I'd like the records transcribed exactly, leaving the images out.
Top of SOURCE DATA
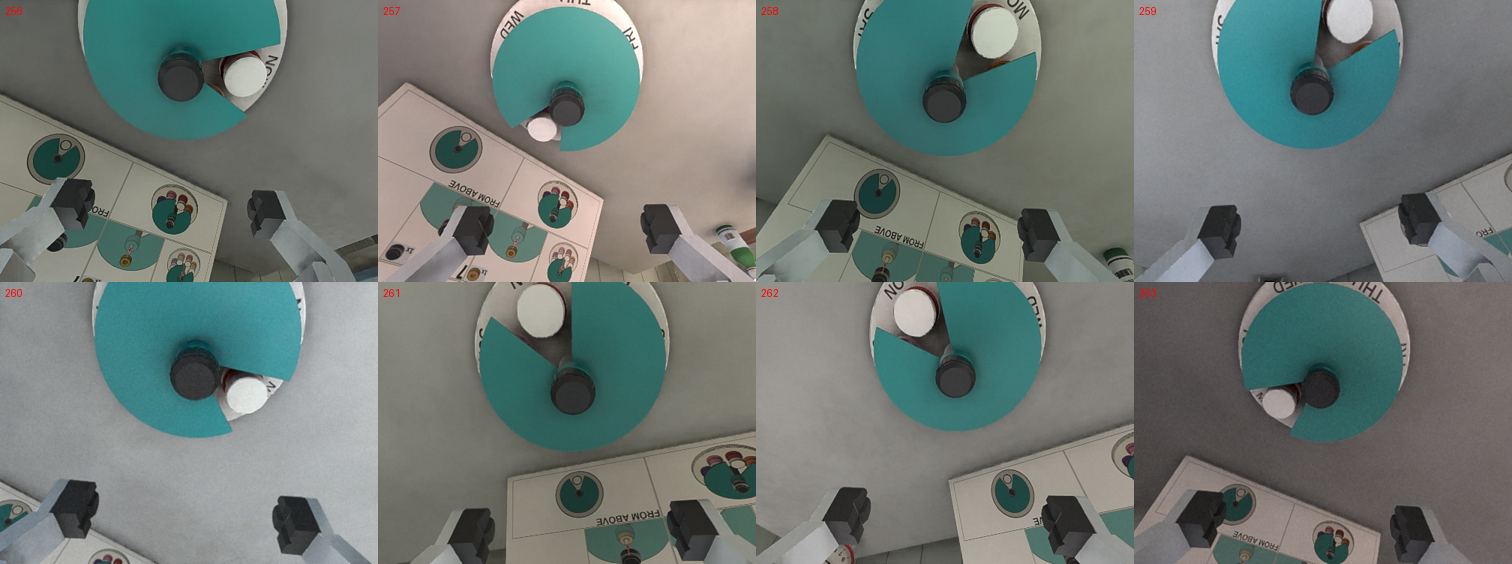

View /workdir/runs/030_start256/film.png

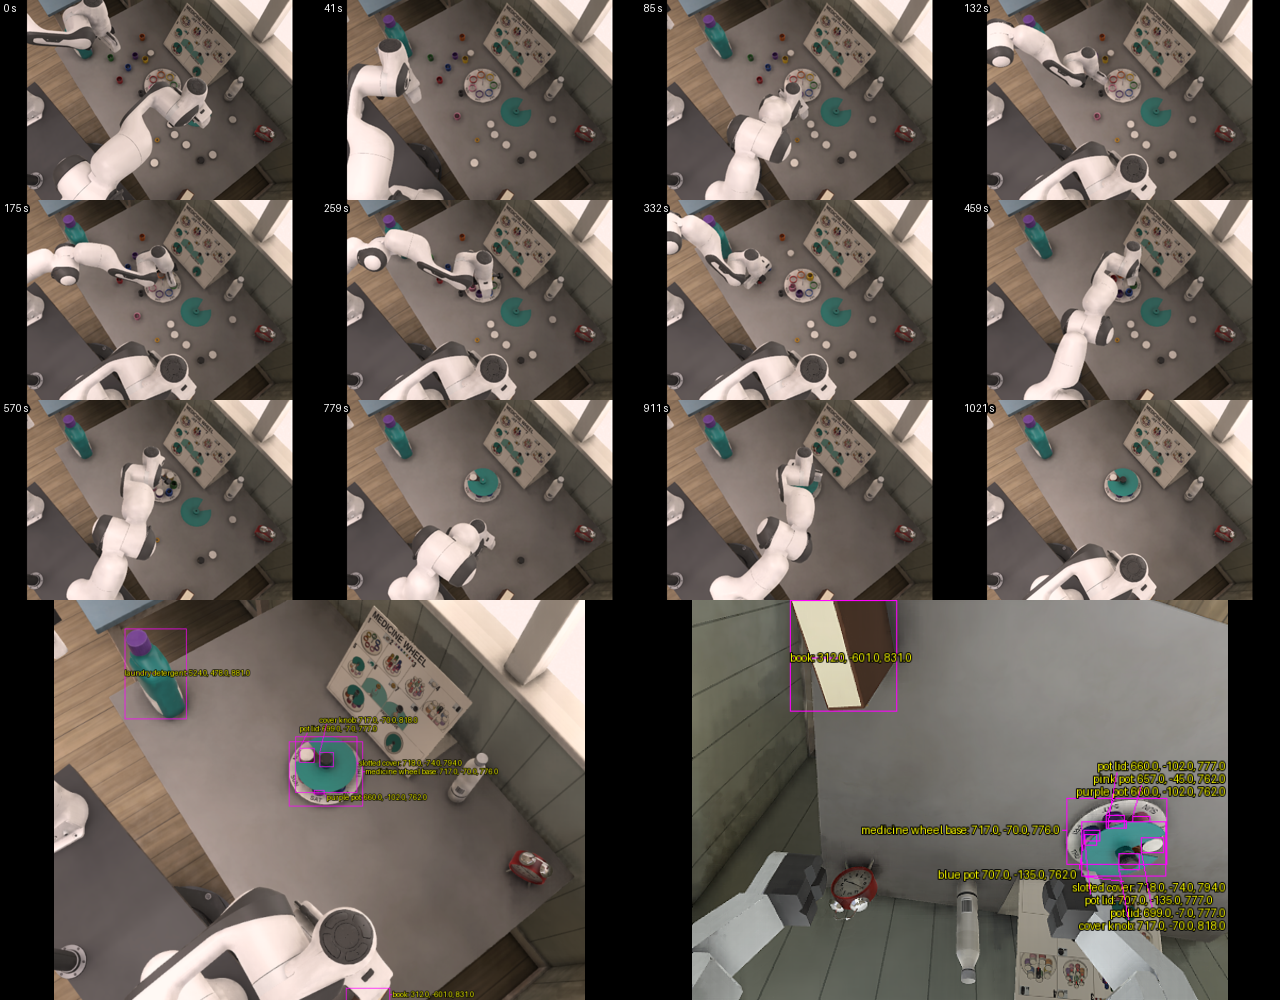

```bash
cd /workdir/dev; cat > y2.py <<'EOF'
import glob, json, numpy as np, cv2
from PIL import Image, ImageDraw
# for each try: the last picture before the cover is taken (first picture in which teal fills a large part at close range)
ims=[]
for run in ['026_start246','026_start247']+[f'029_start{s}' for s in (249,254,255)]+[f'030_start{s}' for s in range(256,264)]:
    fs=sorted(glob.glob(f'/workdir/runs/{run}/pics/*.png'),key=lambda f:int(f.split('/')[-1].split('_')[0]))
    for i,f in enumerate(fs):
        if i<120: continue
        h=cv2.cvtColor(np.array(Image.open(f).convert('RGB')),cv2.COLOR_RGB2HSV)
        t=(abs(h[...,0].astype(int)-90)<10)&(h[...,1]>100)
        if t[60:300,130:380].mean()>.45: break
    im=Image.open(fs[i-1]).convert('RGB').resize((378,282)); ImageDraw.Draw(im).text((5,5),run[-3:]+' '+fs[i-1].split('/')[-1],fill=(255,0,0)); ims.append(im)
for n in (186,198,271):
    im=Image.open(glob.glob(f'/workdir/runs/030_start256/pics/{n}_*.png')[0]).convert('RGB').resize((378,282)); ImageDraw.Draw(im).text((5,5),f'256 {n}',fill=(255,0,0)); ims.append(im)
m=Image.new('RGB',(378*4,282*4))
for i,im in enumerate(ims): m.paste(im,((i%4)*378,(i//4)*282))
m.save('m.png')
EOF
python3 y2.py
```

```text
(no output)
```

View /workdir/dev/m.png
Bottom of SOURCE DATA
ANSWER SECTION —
View /workdir/runs/030_start256/film.png


```bash
cd /workdir/dev; cat > y2.py <<'EOF'
import glob, json, numpy as np, cv2
from PIL import Image, ImageDraw
# for each try: the last picture before the cover is taken (first picture in which teal fills a large part at close range)
ims=[]
for run in ['026_start246','026_start247']+[f'029_start{s}' for s in (249,254,255)]+[f'030_start{s}' for s in range(256,264)]:
    fs=sorted(glob.glob(f'/workdir/runs/{run}/pics/*.png'),key=lambda f:int(f.split('/')[-1].split('_')[0]))
    for i,f in enumerate(fs):
        if i<120: continue
        h=cv2.cvtColor(np.array(Image.open(f).convert('RGB')),cv2.COLOR_RGB2HSV)
        t=(abs(h[...,0].astype(int)-90)<10)&(h[...,1]>100)
        if t[60:300,130:380].mean()>.45: break
    im=Image.open(fs[i-1]).convert('RGB').resize((378,282)); ImageDraw.Draw(im).text((5,5),run[-3:]+' '+fs[i-1].split('/')[-1],fill=(255,0,0)); ims.append(im)
for n in (186,198,271):
    im=Image.open(glob.glob(f'/workdir/runs/030_start256/pics/{n}_*.png')[0]).convert('RGB').resize((378,282)); ImageDraw.Draw(im).text((5,5),f'256 {n}',fill=(255,0,0)); ims.append(im)
m=Image.new('RGB',(378*4,282*4))
for i,im in enumerate(ims): m.paste(im,((i%4)*378,(i//4)*282))
m.save('m.png')
EOF
python3 y2.py
```

```text
(no output)
```

View /workdir/dev/m.png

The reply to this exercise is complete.